Ahora no piensen en si los niños de la primera o última fila son buenos o malos, pues hasta los más inquietos de la última fila han podido sorprender a lo largo de los años. No quiero que se fijen en eso, no. Quiero que recuerden la personalidad de sus compañeros, que incluso de pequeños, ya mostraban un cierto toque que jamás desaparecería. Creo que todos podemos describir varios roles en la clase: el estudioso que siempre hace los deberes, el que pasa sin pena ni gloria y no es muy recordado, el chico o la chica del que todos se ríen por ser diferente (algunas veces, muchas, coincide con el estudioso), la mayoría que sigue a un líder (normalmente, al más gracioso o “malo”), la minoría que se apoyan entre ellos y pasan juntos curso tras curso, el abusón que se aprovecha de los deberes del estudioso y se ríe de todo lo demás,…

No quiero que se planteen el papel que han elegido o les ha sido otorgado, sino el trasfondo de una situación que no ha cambiado a lo largo de las generaciones. Seguro que recuerdan a los malos de la clase. La terminología nada tiene que ver con alumnos traviesos o inquietos, sino con los que salen a flote de cualquier situación, bien por miedo o influencia, a pesar de no haber traído a la clase más que quebraderos de cabeza, mal ambiente para el estudio y, en nuestros días más recientes, la mala educación, el desapego al respeto e incluso, la violencia en todas sus formas. No olviden, además, que los malos de la clase no tienen porqué ser malos estudiantes, sino que albergan cierta vileza con sus compañeros en cada una de sus acciones. Básicamente, ser buen estudiante no está reñido con poder ser mala persona, al igual que un mal estudiante puede ser buena persona.

¿Por qué los malos de la clase son los que regían la clase y podían hacer con ella todo lo que estaba en su mano, a su antojo? ¿Acaso no debería estar mal visto este tipo de conducta cuando hablamos de la educación del futuro de un país? Esta pregunta siempre ha corrido por mi mente en más de una ocasión pero, hoy en día, solo puedo creer que es un fiel reflejo, si acaso un espejismo, de lo que sucede en cuotas de poder más elevado.

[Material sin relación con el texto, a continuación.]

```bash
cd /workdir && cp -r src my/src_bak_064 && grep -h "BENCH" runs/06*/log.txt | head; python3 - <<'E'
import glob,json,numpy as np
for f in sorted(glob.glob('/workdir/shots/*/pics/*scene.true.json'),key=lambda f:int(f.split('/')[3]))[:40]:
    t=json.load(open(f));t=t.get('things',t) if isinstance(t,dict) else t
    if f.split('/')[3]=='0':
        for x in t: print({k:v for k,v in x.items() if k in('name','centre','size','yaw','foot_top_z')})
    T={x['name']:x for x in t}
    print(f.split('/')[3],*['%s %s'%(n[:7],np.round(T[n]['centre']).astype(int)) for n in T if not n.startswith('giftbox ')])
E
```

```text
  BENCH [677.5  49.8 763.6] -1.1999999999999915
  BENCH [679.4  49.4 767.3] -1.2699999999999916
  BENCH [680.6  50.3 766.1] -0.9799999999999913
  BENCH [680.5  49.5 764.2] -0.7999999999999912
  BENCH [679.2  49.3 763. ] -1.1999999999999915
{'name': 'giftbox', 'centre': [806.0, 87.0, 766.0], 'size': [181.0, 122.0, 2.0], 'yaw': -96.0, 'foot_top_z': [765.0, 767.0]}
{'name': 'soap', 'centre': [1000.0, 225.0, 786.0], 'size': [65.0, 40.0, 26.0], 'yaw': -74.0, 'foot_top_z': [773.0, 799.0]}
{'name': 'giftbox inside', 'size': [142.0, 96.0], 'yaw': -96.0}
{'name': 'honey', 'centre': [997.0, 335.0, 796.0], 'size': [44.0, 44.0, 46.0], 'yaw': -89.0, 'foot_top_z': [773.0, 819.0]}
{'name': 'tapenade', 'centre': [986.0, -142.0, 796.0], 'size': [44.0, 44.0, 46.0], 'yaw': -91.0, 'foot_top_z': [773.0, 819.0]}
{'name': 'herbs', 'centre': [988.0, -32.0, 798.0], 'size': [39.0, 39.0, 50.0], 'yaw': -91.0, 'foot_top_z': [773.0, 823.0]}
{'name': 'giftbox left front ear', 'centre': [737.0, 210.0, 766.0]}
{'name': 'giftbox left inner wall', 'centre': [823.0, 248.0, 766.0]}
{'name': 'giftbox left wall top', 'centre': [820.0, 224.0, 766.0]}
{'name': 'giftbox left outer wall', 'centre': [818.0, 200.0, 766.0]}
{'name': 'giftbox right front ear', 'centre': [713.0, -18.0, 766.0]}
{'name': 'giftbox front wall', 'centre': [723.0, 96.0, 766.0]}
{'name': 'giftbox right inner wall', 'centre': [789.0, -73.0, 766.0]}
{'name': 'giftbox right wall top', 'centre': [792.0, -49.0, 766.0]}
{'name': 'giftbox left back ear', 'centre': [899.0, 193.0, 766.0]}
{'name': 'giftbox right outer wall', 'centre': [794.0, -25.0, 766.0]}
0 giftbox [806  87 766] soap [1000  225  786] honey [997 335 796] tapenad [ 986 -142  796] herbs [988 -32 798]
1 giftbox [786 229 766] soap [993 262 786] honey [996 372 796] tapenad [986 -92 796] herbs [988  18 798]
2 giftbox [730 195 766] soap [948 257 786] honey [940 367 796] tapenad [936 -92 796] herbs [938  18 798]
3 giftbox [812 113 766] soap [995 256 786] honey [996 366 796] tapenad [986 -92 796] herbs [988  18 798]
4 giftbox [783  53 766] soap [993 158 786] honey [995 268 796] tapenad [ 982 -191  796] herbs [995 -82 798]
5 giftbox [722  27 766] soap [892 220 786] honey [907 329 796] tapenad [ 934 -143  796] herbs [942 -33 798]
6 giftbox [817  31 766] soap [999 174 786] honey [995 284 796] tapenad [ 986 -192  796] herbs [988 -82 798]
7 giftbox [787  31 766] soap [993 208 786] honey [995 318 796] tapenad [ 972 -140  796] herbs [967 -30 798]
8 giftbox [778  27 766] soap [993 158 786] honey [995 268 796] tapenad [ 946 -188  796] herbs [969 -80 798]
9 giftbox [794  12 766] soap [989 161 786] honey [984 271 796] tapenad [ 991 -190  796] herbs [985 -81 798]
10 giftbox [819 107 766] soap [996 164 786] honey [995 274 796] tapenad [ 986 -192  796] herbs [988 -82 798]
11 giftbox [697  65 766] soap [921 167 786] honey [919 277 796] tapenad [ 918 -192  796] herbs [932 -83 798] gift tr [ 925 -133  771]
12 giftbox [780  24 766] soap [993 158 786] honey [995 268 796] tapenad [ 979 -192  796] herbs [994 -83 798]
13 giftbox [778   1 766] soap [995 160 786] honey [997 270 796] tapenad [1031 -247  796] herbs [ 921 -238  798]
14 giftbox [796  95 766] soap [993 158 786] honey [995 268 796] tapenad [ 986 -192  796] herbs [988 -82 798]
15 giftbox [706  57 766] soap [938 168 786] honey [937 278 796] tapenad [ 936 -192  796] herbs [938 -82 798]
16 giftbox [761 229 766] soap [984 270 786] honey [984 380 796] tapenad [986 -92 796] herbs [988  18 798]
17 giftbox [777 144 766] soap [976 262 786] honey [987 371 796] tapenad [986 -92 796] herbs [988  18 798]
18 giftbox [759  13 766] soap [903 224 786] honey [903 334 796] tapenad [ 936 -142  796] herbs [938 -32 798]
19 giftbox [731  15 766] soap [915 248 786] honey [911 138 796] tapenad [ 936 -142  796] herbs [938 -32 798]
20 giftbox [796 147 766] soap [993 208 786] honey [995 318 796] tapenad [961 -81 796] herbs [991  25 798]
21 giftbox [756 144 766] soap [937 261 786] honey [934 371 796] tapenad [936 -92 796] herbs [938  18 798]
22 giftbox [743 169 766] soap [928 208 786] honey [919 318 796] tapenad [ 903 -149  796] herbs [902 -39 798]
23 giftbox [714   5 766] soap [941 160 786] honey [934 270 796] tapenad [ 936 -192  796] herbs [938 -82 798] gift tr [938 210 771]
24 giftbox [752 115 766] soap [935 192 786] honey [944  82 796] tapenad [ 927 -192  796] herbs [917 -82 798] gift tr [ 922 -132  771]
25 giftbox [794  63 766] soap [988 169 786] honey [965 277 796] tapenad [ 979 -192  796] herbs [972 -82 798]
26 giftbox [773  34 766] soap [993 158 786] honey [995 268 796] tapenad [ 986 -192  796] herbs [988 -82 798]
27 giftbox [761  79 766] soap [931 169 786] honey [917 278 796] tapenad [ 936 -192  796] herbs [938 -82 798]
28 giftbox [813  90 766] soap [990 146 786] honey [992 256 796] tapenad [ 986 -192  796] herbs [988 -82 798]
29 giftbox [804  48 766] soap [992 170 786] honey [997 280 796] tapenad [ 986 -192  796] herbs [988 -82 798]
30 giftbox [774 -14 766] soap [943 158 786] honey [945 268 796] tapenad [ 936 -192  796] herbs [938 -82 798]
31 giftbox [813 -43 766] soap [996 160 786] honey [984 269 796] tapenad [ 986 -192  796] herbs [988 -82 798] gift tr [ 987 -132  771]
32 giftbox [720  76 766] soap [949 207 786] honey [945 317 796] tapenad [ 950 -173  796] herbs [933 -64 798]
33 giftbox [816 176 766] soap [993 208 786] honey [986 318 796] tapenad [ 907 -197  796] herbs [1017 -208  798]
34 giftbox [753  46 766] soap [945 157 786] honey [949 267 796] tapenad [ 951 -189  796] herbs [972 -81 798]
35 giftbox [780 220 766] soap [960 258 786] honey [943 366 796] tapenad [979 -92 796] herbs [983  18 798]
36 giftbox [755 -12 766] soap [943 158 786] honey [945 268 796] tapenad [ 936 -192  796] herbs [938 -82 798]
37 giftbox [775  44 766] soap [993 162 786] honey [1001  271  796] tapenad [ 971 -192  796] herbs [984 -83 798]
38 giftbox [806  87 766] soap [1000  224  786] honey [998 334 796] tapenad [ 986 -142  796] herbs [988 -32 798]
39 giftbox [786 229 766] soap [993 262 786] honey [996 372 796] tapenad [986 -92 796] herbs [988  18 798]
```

Últimamente, además, cada periódico, radio o canal de televisión parece confirmarlo cuando unos pocos se juegan el presente y futuro de muchos, hasta de todo un país, y ni siquiera parece importarles.

Y no nos engañemos, porque los malos de la clase que hacían sus gracias y se reían de los que estudiaban, llegando a hacerles la vida imposible incluso, han escalado peldaños. Jefes sinvergüenzas que explotan a sus trabajadores, empresarios sin escrúpulos, políticos corruptos. ¿A que ahora no se ríen? ¿A que ahora todo parece ir en serio? Se ha alimentado poco a poco un país a base de la pérdida de escrúpulos, la falta de ética y una incipiente instauración de la ley del “todo vale” y, además, se ha hecho riéndoles las gracias sin ponerles freno ni solución.

Estoy segura de que muchos sienten la impotencia al ver cómo se encumbra la barbarie mientras, posiblemente, uno de ustedes bebe el café y siente el amargor de ver la injusticia en los posos de su taza, que no le dicen otra cosa que debería estar en el lugar de los viles, en el lugar de los malos de la clase, pues con la realidad en la mano haría las cosas diferentes.